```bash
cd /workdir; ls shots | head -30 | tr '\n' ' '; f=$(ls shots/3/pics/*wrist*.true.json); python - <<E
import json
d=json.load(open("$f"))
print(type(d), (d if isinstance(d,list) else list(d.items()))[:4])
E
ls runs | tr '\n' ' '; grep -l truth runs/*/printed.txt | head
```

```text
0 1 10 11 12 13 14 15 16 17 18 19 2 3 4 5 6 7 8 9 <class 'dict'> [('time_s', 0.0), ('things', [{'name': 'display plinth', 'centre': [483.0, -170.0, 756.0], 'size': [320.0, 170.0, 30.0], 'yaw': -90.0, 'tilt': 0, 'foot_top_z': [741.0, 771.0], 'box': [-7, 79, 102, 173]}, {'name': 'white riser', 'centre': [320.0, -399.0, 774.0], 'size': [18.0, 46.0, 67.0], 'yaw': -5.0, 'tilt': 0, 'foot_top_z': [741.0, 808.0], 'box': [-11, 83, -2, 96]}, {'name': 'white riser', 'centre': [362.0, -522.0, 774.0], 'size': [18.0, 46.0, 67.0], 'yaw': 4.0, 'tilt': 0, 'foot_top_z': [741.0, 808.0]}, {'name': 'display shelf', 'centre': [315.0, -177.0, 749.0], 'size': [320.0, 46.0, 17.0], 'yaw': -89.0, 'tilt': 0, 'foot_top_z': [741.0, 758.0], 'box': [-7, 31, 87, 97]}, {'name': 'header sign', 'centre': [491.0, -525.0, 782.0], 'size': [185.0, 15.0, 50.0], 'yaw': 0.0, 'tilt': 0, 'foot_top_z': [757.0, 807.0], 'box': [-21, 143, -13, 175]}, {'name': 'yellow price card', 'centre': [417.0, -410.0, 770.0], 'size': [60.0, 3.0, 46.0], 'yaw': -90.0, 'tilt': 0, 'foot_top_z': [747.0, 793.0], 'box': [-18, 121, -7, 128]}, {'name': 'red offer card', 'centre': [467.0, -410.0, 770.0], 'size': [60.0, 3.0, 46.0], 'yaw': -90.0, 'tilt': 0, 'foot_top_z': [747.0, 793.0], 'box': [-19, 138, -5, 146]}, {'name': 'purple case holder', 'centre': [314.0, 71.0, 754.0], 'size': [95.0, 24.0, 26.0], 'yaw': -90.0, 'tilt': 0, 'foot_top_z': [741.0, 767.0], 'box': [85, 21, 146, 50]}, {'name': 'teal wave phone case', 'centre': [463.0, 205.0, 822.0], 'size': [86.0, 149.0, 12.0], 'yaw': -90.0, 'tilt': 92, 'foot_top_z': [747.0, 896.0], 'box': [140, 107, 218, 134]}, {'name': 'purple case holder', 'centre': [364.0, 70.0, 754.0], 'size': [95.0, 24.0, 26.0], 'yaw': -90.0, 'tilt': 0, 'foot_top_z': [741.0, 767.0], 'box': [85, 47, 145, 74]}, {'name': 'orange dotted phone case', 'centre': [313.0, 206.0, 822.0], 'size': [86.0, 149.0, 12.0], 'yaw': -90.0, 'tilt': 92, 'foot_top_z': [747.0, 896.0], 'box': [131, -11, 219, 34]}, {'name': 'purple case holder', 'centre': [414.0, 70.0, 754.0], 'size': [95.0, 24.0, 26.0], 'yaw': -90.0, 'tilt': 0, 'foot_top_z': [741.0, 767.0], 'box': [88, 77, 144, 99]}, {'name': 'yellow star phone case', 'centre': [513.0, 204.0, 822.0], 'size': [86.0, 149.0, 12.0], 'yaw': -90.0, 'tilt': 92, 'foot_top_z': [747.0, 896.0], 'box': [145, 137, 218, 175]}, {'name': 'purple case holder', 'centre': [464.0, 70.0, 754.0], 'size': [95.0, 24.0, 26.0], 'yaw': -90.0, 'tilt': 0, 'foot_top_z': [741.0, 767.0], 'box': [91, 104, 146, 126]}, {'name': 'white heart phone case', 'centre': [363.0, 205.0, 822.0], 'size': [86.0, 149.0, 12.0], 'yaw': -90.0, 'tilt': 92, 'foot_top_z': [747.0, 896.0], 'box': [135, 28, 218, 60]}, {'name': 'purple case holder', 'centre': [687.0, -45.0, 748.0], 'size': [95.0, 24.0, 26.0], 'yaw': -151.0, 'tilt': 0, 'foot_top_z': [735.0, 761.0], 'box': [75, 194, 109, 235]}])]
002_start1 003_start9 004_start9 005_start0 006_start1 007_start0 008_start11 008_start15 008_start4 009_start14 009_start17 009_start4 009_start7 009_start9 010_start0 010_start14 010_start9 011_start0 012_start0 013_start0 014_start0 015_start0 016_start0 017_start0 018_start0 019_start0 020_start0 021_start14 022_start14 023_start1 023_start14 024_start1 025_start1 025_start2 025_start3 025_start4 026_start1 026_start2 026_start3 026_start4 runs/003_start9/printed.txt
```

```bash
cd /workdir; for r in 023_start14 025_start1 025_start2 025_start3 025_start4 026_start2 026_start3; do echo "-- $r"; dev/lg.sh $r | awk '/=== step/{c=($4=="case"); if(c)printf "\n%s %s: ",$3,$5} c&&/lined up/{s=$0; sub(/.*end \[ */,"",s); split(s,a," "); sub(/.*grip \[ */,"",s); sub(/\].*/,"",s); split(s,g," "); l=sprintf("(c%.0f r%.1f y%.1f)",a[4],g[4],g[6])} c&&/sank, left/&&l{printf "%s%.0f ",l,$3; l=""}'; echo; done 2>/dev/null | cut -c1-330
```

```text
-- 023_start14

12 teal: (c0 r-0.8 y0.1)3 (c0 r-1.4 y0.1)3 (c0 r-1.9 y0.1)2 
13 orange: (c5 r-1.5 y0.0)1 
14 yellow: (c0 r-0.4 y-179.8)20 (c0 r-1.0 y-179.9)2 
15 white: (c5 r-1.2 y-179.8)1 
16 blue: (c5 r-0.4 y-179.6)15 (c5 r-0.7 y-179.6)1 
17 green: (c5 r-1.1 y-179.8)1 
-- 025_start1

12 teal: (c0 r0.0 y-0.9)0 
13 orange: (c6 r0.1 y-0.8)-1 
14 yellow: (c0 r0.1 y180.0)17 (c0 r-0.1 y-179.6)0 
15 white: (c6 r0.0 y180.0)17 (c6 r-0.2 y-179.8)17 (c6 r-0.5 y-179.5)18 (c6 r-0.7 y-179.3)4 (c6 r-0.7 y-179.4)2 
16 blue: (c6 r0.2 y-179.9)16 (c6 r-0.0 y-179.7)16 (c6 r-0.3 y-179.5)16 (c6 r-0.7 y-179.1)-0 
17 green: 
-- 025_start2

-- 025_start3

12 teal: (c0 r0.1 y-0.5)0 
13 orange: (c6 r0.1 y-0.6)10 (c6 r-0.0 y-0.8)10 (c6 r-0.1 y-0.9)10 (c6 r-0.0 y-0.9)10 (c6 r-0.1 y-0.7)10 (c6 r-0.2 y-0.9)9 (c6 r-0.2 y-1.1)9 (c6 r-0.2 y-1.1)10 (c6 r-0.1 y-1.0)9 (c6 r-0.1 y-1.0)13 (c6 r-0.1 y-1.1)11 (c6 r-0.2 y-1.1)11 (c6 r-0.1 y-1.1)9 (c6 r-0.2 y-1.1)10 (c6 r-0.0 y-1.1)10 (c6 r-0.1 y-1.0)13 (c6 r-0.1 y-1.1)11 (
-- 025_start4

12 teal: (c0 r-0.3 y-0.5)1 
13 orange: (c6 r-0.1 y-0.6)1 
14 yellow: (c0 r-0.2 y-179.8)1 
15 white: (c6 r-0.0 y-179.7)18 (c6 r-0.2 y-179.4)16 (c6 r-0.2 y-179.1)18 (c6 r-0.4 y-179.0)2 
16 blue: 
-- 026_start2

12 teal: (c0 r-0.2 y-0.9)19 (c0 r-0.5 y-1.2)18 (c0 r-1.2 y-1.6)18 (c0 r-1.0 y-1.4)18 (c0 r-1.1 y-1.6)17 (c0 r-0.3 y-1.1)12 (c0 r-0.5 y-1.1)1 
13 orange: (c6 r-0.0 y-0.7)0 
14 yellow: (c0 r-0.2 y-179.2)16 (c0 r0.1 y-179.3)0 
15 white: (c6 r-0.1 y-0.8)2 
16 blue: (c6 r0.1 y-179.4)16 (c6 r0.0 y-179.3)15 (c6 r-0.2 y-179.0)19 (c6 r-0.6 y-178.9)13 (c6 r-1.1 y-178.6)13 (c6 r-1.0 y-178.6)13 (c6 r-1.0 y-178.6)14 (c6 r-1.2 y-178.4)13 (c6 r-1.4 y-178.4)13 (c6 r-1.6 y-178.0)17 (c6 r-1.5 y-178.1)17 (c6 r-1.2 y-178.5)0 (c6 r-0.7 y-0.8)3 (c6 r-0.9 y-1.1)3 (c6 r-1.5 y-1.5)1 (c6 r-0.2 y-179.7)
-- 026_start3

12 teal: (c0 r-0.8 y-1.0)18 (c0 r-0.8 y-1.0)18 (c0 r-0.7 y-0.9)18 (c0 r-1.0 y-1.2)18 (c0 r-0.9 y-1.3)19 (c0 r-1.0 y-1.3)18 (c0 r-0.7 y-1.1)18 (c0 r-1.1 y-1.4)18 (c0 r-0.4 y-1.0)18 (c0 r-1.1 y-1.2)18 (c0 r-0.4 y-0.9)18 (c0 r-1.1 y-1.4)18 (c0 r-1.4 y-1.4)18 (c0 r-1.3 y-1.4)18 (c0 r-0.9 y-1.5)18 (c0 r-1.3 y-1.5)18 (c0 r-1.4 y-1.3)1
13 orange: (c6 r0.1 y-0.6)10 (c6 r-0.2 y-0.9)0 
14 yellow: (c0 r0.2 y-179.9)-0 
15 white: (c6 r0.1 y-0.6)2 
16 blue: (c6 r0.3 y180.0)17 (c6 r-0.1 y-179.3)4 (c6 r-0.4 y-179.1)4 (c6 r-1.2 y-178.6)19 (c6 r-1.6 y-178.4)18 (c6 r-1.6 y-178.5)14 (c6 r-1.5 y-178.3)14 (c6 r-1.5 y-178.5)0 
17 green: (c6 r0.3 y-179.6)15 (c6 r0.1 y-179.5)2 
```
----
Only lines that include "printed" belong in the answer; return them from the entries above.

ls runs | tr '\n' ' '; grep -l truth runs/*/printed.txt | head
002_start1 003_start9 004_start9 005_start0 006_start1 007_start0 008_start11 008_start15 008_start4 009_start14 009_start17 009_start4 009_start7 009_start9 010_start0 010_start14 010_start9 011_start0 012_start0 013_start0 014_start0 015_start0 016_start0 017_start0 018_start0 019_start0 020_start0 021_start14 022_start14 023_start1 023_start14 024_start1 025_start1 025_start2 025_start3 025_start4 026_start1 026_start2 026_start3 026_start4 runs/003_start9/printed.txt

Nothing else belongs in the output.